La luz de la destrucción

 

La luz de la destrucción,

la riqueza de las desgracias,

el dulzor del fracaso;

El luto del carnaval,

el viaje sin destino de los trenes,                       

las tormentas con truenos,

relámpagos,

sin lluvia;

El dolor por nada, la nada que invade todo, toda la nada que nada en todo;

La descripción, la reflexión, la pasividad, la epopeya, la naturalidad, lo artificioso, la finalidad.

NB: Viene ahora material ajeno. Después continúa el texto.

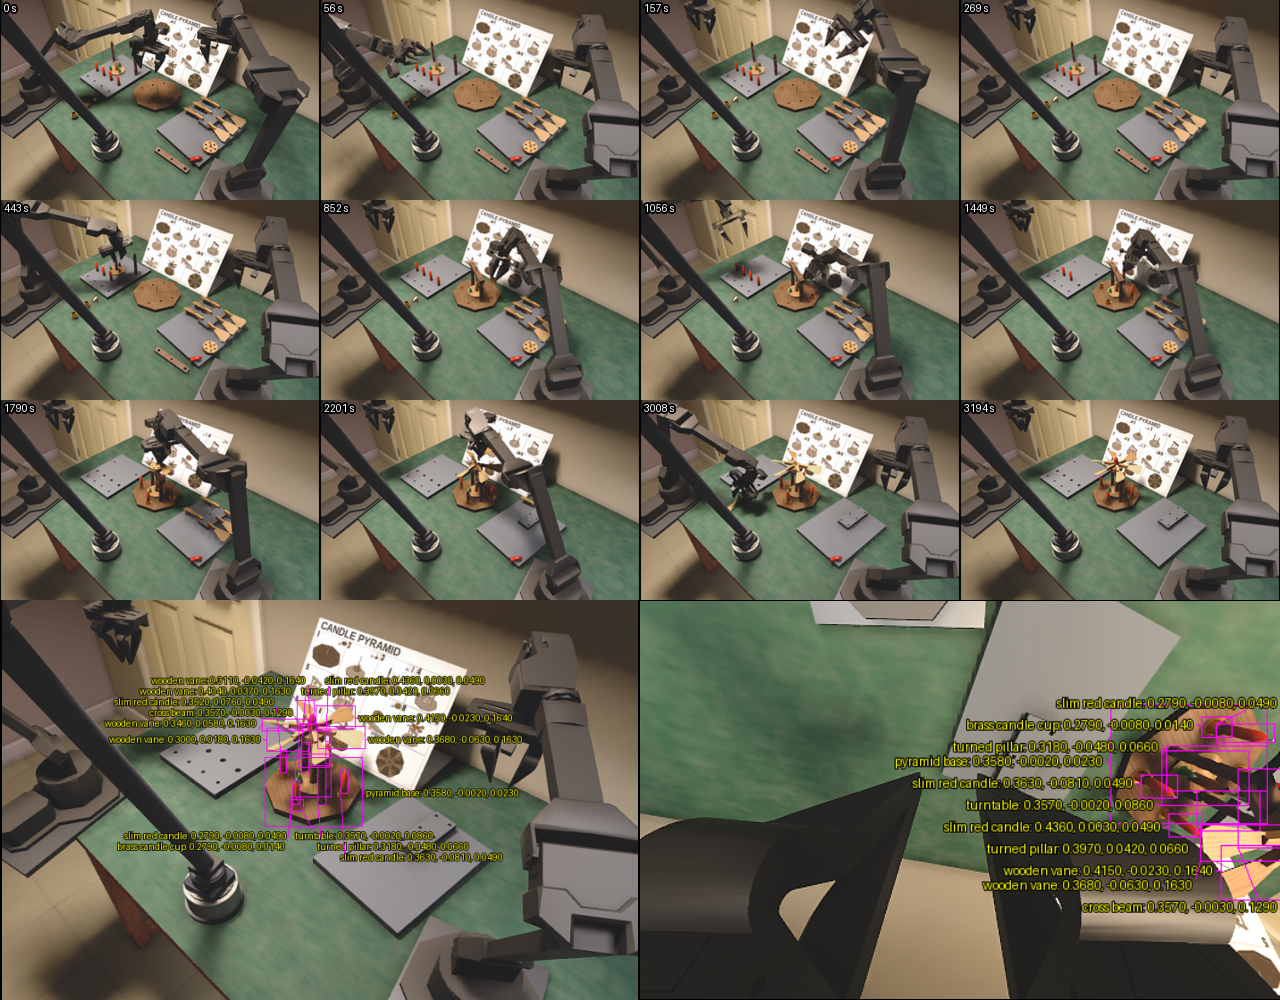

Mi antigua libertad, mi querida esclavitud, mis pensamientos a musas, la incomprensión.

 

     *     *     *     *     *     *     *     * 

 

Sueño con quimeras imposibles

que talan ideas de mi mente

para sembrar

en pequeñas parcelas adyacentes

semillas de loco frenesí.

Aúllo a la luna mi cobardía,

De no decir lo pensado sin pensar

Y lloro a la noche mis penas

Vislumbradas en un vaso de cristal.

Frente a un espejo mi reflejo

más allá de su hipocresía no ve

De dos personajes desdoblados

Su persona ni su ser.

 

     *     *     *     *     *     *     *     * 

 

Cuando la tristeza, sola y llana, te aconseja no la dejes de escuchar. Siempre que ella está presente, tú estás más cerca de tu alma, siempre que ella te reclama, tú te sientes más cercano a ti; y te preguntas para qué sirves, porque estás así, tus pensamientos por qué no te dejan en paz, tus sueños por qué son como son, la gente por qué existe, tú por qué existes, existe algo que se pueda considerar divinidad o es esta divinidad nuestra propia degradación; vicios y prejuicios de una inmunda desolación. Cuando estás así no sabes ni lo que escribes porque las propias letras son cárceles para nuestra expresión; pero pensamos en letras, en imágenes, en sonidos, soñamos en una realidad que existe aunque esté alterada. Y sin embargo, sabemos que tiene que haber algo más pero no sabemos qué es y siguiendo con todo continuamos pensando y no sabemos canalizar nuestra energía como lo haría un mosquito para poder volar; y sí, eso es lo que queremos, volar, desaparecer, realizar lo inverosímil, obtener lo imposible sin arrepentimientos; y si tenemos conciencia es porque es nuestro peor castigo, nuestra peor arma destructora, pensamos demasiado, lo animales no piensan y por eso viven tranquilos, el día a día, sin futuro, sin más. Nosotros, en cambio, no. Tenemos esa luz que es la conciencia, esa luz de la destrucción.